Aviva acquired Wealthify fully in 2020, a week before Michelle gave birth to her first baby.

‘It was a weird time for the world, because it was right in the middle of Covid, and for me personally,’ she said.

‘I moved back to Guernsey and was on maternity leave. I’ve now been on and off maternity leave with subsequently another two babies. So I went from being super hands-on in the company, to doing much more contained roles.’

Now with Trick or Treat, and three girls aged five and under, Michelle has her hands full and is no longer a part of Wealthify, but said she keeps an eye on the company’s performance and is pleased to see it doing well.

‘My money is still all in Wealthify,’ she said.

‘I’m happy with the direction, though I think it’s gone in a different direction than it would have if I was still there.

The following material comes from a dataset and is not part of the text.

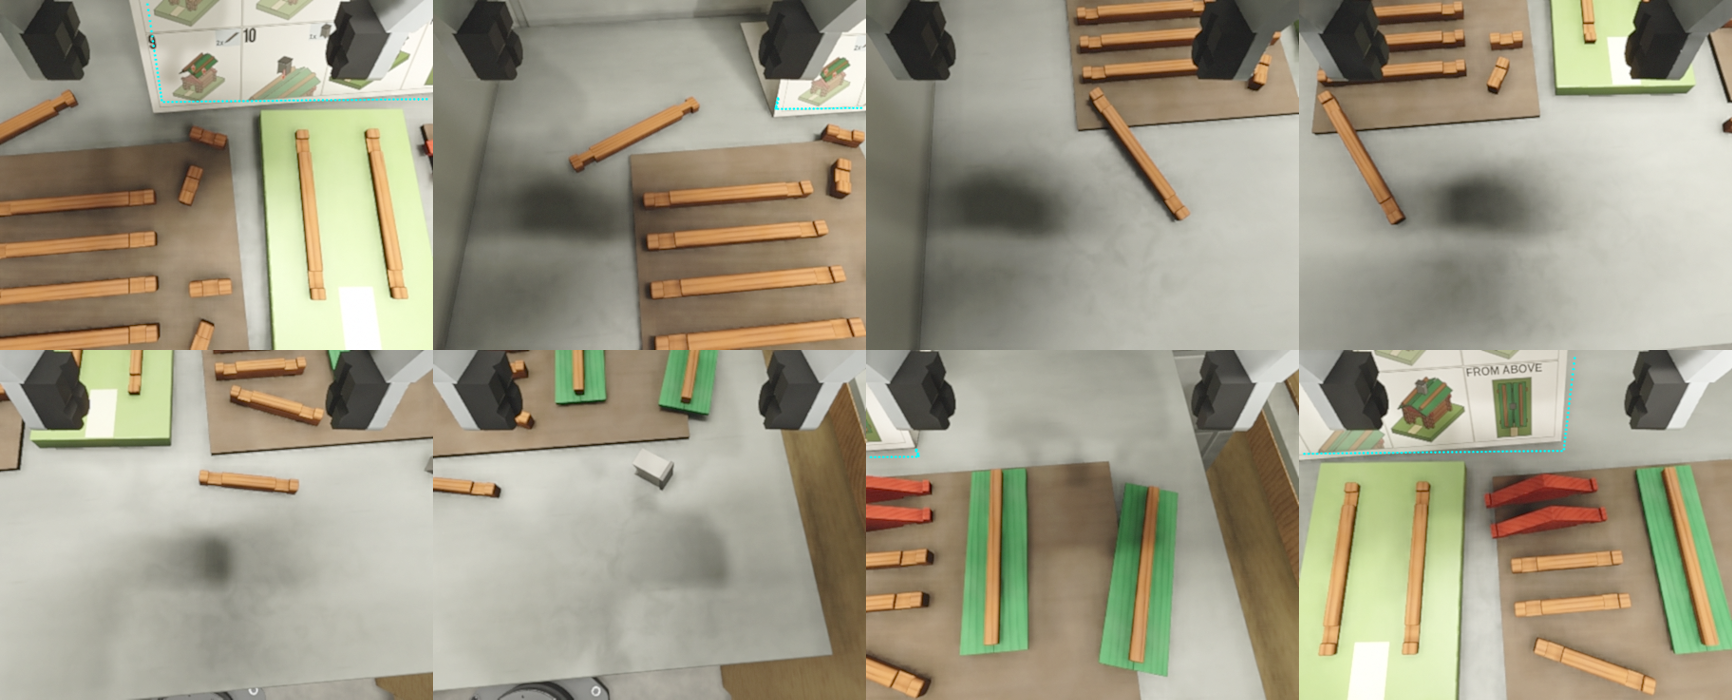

I probably would’ve been steering it towards my crazy ideas – with new directions and experimentation – but now it’s more focused on maturing as an organisation and becoming a stable part of the Aviva group.’

Michelle said she has considered getting back into finance, potentially by helping start-ups.

When asked what message she would give to young islanders looking to break the mould with their bright ideas, she said ‘just do it’.

‘And my advice, financially, would always be to save,’ she said.

‘Invest it. Put it aside. Build a safety net. In the world we live in, I know that’s hard to do – everyone’s trying to steal a bit with pointless products constantly advertised on our phones. It’s so easy to get sucked into that pit, but try and build healthy habits. Even £5 a month can start to accrue quickly. You never know what life might throw at you, so having that emergency savings pot is crucial. The great thing about a phone is, there’s always ways to earn money. Think outside the box and use technology positively. Maximise your time, to earn efficiently. Even at a young age, I’d be encouraging people to build a passive income – you don’t have to be physically at your job to be making money.’

Michelle with her one-year-old daughter Zetta. Michelle designed the Trick or Treat interactive map to give people information on which households accept people knocking on Halloween
Michelle with her one-year-old daughter Zetta. Michelle designed the Trick or Treat interactive map to give people information on which households accept people knocking on Halloween / Sophie Rabey/Guernsey Press

Looking to the future, Michelle said she is curious to see how AI might play a role in the finance industry.

‘People are having deeply personal conversations with AI that they wouldn’t have with even their friends or family,’ she said.

‘It seems logical to me, then, that they would trust it with their money. I think it’s bubbling under the surface and it’s going be huge in the next decade – that intersection between AI and advice.’

Michelle added that she would also like to see financial literacy and education taught in school.

‘I’ve realised how poor that knowledge is in society and I think that’s something in Guernsey, that maybe we’ve got room to change,’ she said.

‘As a financial services hub, with so much talent on the island, I guess that’s an opportunity I would call out. There could be a great pioneering programme in Guernsey that could then roll out to the wider society.’